Last week, in a part of the UK fittingly referred to as the “Midlands Engine”, Streamr brought together some key regional players involved in transport. Devs and other sector experts from Birmingham City Council, Transport for West Midlands, Oxfordshire County Council, Birmingham in Real Time (part of Birmingham City University), the Big Data Corridor initiative and others joined Streamr core project members for a hackathon to figure out how to better access, visualise and trust transport related real-time data.
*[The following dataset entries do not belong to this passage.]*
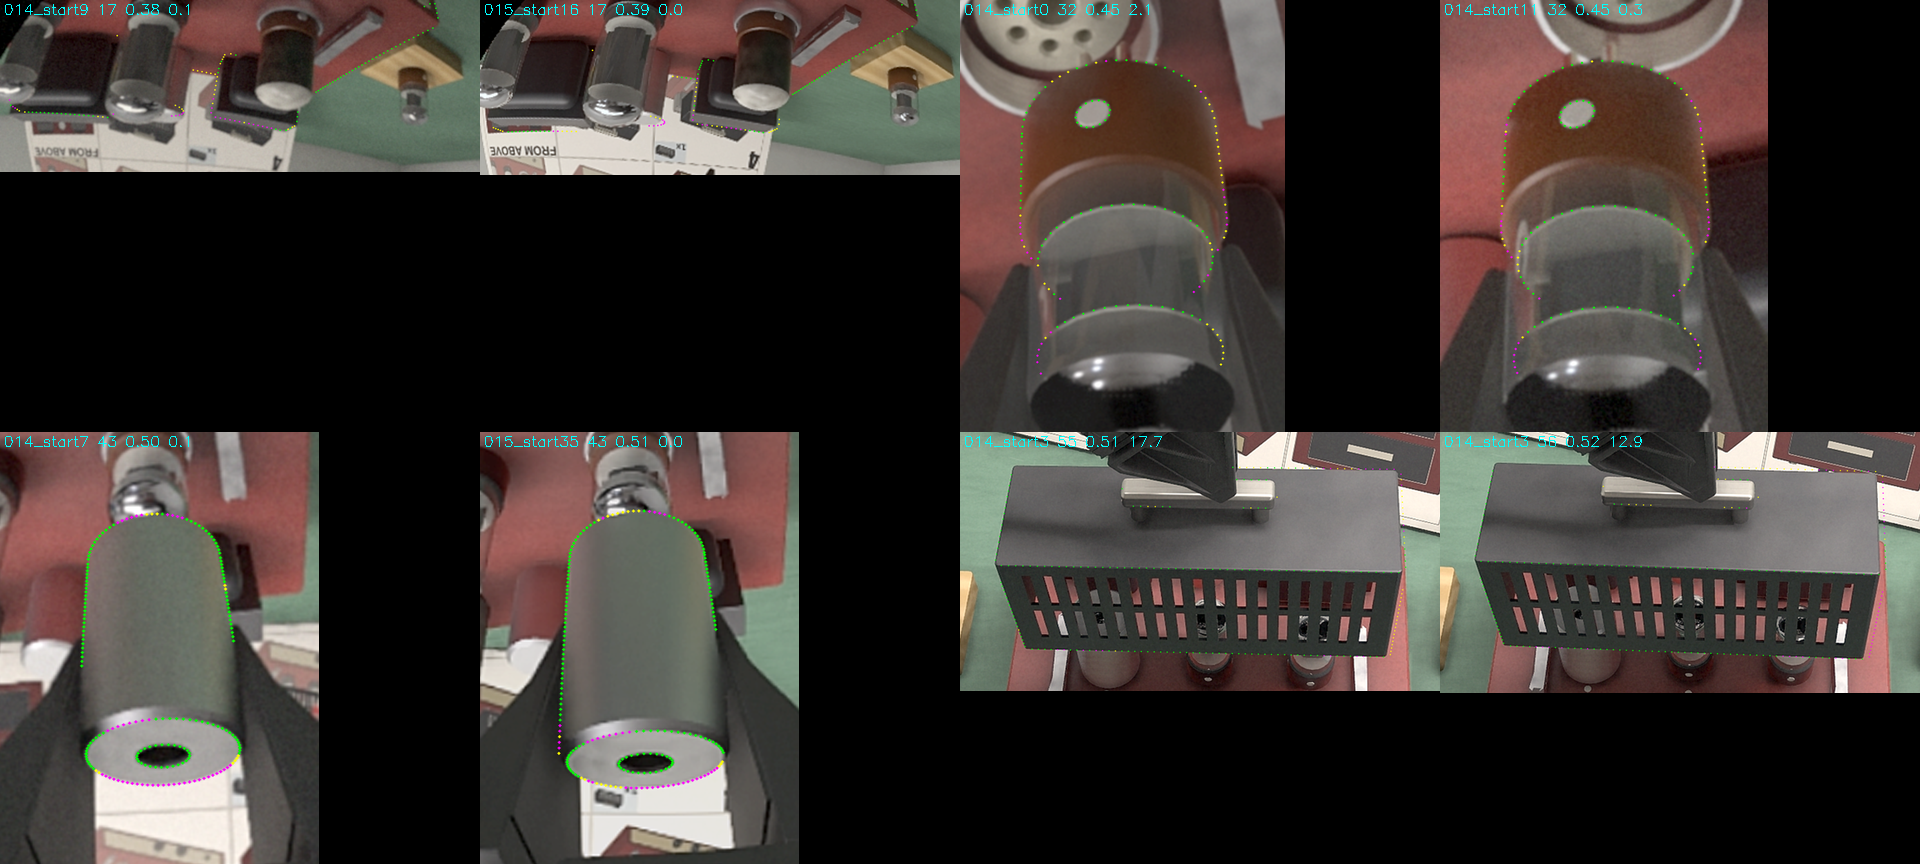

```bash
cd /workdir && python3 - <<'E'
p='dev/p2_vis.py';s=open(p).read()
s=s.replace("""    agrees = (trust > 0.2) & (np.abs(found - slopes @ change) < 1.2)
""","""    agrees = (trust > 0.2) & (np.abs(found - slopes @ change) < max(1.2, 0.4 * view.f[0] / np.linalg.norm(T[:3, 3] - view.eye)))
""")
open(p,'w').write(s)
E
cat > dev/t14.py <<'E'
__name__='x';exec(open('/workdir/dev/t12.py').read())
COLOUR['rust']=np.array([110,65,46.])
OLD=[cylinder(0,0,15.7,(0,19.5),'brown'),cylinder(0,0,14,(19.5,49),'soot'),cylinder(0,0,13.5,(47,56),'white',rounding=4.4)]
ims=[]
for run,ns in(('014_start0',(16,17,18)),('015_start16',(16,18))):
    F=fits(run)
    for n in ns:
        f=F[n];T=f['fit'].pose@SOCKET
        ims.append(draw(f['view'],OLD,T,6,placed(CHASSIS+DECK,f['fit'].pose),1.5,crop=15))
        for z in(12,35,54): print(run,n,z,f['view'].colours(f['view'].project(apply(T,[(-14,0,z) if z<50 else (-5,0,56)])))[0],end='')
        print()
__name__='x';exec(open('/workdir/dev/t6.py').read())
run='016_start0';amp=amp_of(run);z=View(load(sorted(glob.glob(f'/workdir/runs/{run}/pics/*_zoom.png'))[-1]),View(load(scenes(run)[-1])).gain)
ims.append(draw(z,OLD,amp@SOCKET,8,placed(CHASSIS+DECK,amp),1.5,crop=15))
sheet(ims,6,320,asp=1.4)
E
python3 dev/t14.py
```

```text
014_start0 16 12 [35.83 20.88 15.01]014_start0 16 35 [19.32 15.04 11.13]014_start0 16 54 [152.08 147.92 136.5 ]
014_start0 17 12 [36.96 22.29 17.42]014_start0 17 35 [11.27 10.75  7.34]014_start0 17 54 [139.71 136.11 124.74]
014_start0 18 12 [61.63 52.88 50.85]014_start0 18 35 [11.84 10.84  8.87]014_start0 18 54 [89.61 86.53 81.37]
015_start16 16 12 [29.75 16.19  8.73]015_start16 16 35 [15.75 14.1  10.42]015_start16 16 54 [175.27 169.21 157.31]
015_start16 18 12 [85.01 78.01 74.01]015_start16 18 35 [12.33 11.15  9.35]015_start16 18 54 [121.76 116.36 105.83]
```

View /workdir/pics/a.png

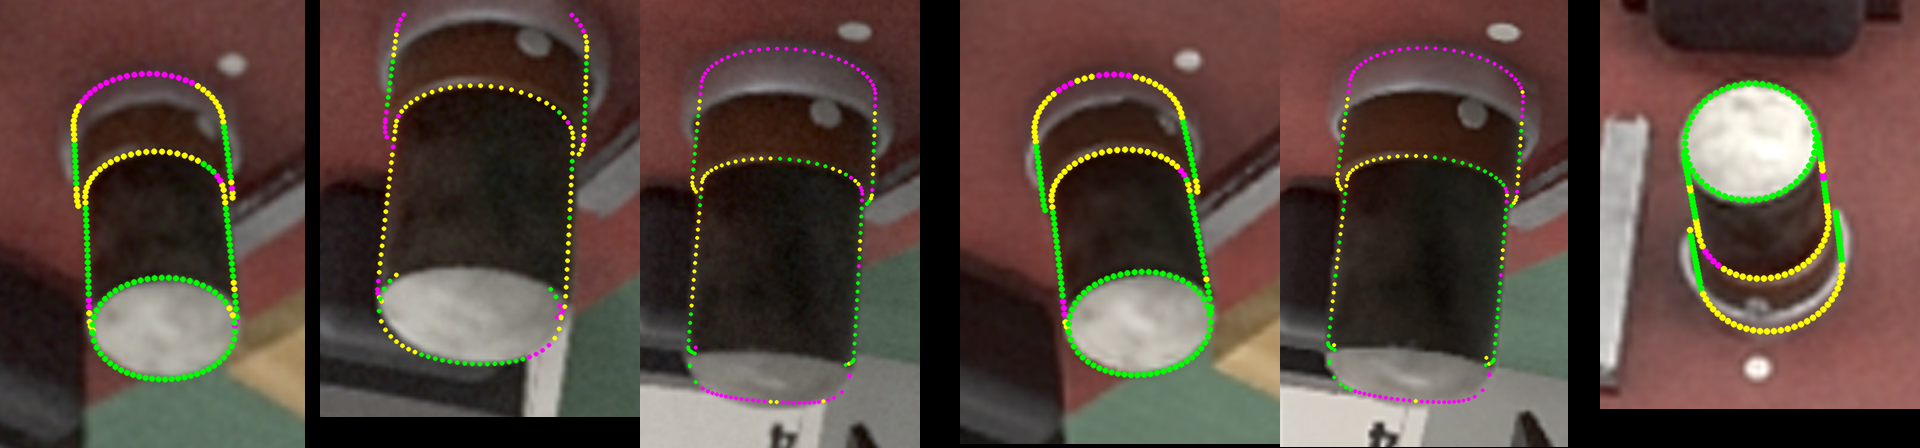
There were some ambitious aims. Would it be possible to provide greater coverage and confidence in data streams? Could we scope better ways of understanding the live events that take place on road networks? And by utilising those live insights, would it be possible to reduce congestion, journey times and emissions, improve safety and driver experience on both urban and rural roads?
These aims tied in with Birmingham’s network resilience strategy and putting data infrastructure in place to manage the forthcoming network of connected autonomous and electric vehicles.
There were, as always, challenges that had to be overcome when working with some of the datasets. Birmingham in Real Time (BiRT) demonstrated how to parse heavy DATEXII transport feeds to make it much easier for developers to work with. With that done, local authorities would, it was felt, be in a much better position to verify circumstances by being able to access multiple data sources for a single event.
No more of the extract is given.